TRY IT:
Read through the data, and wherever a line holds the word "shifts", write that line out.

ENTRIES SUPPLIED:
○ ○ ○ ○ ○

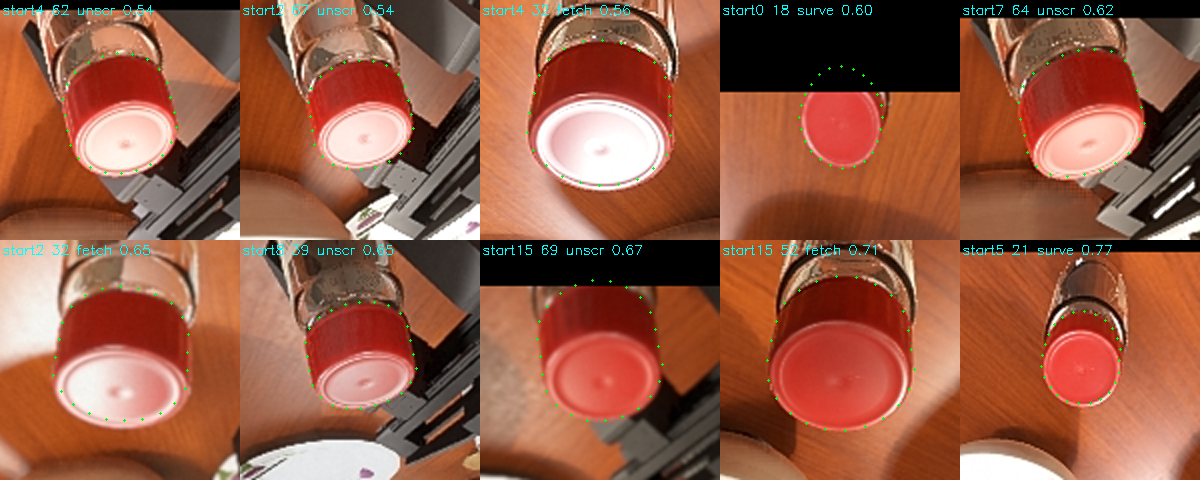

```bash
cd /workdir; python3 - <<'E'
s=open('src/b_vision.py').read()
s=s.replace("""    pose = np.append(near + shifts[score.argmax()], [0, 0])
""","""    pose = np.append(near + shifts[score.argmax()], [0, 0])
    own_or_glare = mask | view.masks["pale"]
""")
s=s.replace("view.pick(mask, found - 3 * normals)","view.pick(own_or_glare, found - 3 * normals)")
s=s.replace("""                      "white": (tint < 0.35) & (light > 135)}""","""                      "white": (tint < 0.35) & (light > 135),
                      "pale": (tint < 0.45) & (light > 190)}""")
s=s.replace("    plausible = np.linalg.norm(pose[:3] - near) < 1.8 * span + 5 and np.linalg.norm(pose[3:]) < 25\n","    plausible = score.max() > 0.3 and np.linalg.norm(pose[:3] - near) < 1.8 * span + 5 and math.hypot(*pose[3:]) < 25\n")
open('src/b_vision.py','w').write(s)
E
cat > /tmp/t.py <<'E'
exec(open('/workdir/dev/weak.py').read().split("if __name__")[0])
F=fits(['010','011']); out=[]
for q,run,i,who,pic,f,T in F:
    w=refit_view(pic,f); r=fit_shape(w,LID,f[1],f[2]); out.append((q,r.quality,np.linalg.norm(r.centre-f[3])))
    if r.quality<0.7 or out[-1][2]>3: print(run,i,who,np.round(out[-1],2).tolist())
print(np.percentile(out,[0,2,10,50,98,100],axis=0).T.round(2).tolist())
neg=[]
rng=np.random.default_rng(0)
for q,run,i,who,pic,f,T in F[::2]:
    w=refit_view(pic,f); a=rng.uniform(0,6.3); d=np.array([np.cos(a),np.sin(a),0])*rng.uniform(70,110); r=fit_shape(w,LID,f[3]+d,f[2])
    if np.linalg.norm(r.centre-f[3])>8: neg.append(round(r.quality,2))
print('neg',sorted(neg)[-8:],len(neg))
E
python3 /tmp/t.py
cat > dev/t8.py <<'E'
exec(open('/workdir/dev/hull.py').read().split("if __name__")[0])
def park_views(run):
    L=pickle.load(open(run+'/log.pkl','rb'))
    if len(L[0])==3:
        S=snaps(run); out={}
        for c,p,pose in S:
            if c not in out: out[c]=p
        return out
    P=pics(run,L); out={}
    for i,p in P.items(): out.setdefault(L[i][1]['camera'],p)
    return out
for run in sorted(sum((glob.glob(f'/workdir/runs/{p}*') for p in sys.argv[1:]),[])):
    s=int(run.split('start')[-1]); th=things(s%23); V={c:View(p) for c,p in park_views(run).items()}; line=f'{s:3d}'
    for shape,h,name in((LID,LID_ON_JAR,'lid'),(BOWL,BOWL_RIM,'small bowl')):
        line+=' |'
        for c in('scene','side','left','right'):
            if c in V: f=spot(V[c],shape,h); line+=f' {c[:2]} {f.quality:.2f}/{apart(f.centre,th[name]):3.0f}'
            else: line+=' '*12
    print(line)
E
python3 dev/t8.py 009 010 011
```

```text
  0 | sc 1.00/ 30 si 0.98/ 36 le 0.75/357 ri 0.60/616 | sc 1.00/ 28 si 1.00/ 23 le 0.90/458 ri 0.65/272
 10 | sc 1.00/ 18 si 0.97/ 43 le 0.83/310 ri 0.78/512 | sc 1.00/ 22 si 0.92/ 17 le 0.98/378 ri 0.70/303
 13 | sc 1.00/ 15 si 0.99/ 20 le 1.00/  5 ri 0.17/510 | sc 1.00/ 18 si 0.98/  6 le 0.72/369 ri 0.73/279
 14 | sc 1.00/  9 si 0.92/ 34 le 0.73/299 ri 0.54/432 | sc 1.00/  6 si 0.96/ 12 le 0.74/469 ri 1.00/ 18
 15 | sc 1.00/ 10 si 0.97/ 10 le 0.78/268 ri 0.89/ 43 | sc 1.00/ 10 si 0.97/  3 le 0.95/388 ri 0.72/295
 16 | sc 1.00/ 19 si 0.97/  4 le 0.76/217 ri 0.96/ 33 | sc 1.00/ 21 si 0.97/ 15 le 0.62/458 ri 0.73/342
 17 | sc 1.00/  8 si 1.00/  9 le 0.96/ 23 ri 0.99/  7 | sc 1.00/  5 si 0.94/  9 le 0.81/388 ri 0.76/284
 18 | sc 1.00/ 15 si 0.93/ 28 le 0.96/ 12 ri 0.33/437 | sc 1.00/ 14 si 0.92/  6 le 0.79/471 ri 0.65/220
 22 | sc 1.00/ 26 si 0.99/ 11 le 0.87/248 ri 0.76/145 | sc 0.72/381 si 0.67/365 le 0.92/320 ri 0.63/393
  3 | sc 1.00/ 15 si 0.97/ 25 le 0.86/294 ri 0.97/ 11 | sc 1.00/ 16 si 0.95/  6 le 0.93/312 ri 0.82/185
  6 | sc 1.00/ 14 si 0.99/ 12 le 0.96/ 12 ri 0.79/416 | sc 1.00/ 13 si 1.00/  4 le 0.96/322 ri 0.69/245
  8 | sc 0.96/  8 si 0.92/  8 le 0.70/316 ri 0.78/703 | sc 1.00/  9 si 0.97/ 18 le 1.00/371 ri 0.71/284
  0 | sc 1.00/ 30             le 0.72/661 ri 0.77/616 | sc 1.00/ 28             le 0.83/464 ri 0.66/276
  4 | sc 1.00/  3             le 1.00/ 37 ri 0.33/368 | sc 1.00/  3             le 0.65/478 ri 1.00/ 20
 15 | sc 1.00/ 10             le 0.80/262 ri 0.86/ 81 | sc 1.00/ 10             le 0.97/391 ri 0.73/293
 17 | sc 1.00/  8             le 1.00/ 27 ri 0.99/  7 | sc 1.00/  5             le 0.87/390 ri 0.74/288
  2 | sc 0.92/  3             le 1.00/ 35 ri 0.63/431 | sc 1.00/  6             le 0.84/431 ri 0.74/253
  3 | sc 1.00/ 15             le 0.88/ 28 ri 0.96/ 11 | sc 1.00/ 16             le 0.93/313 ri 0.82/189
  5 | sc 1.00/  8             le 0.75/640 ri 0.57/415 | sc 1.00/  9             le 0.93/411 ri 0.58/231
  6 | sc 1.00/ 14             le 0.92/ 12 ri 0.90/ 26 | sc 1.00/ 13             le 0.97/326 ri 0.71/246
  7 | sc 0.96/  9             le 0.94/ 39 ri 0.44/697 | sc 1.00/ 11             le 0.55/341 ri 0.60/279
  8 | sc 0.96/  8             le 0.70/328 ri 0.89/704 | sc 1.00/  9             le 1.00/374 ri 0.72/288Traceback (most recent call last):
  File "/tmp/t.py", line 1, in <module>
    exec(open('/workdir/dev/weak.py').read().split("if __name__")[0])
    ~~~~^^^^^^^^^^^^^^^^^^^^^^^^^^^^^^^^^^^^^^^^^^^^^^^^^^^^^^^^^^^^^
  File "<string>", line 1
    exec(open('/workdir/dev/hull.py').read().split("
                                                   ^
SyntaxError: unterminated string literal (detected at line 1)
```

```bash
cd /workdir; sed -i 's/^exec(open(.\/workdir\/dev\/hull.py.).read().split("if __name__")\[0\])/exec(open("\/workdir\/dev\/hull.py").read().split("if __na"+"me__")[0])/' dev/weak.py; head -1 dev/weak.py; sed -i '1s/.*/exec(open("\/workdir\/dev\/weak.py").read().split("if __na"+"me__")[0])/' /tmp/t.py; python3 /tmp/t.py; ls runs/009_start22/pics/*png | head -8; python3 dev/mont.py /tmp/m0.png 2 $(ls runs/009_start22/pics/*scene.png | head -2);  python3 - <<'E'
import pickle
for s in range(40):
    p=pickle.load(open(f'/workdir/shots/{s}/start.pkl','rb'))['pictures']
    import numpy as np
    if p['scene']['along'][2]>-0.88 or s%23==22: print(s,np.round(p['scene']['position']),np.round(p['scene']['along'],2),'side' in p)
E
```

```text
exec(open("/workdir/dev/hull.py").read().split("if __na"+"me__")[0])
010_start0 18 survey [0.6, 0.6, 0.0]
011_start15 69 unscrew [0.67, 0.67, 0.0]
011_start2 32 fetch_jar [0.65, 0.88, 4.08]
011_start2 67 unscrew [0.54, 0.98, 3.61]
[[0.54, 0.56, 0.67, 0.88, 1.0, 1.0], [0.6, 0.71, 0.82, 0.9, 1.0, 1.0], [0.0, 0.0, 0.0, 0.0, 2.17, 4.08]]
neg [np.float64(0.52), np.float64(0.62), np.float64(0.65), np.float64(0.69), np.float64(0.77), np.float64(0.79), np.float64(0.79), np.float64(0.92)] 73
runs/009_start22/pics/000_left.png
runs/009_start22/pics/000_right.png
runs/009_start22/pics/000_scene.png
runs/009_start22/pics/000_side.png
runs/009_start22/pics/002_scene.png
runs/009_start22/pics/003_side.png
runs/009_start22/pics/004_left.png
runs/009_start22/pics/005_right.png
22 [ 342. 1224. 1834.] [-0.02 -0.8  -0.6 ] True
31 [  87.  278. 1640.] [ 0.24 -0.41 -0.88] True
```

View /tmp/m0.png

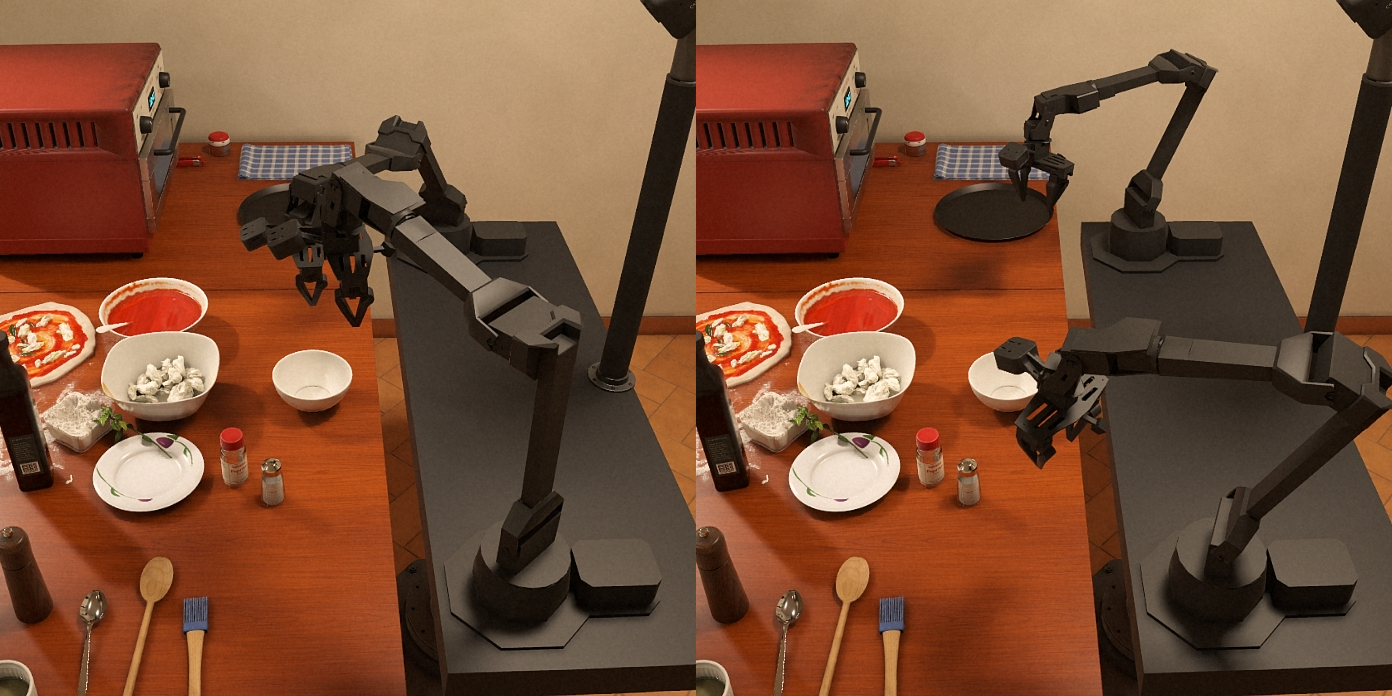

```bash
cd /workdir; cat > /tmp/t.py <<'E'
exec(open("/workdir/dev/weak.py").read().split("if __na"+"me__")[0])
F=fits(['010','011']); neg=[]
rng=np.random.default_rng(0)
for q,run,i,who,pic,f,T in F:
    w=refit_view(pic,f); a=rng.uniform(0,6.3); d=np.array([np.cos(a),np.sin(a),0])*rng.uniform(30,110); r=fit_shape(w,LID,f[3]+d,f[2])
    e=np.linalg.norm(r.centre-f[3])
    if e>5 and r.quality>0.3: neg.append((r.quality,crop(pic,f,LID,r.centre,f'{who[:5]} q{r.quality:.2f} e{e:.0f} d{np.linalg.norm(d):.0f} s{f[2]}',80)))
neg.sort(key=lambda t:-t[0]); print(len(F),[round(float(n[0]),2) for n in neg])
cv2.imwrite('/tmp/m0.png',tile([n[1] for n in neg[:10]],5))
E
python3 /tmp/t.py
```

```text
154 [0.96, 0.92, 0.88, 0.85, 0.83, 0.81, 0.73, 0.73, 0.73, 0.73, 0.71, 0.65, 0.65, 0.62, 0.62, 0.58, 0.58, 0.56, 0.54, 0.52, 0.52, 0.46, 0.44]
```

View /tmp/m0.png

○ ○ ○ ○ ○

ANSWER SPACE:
s=s.replace("""    pose = np.append(near + shifts[score.argmax()], [0, 0])
""","""    pose = np.append(near + shifts[score.argmax()], [0, 0])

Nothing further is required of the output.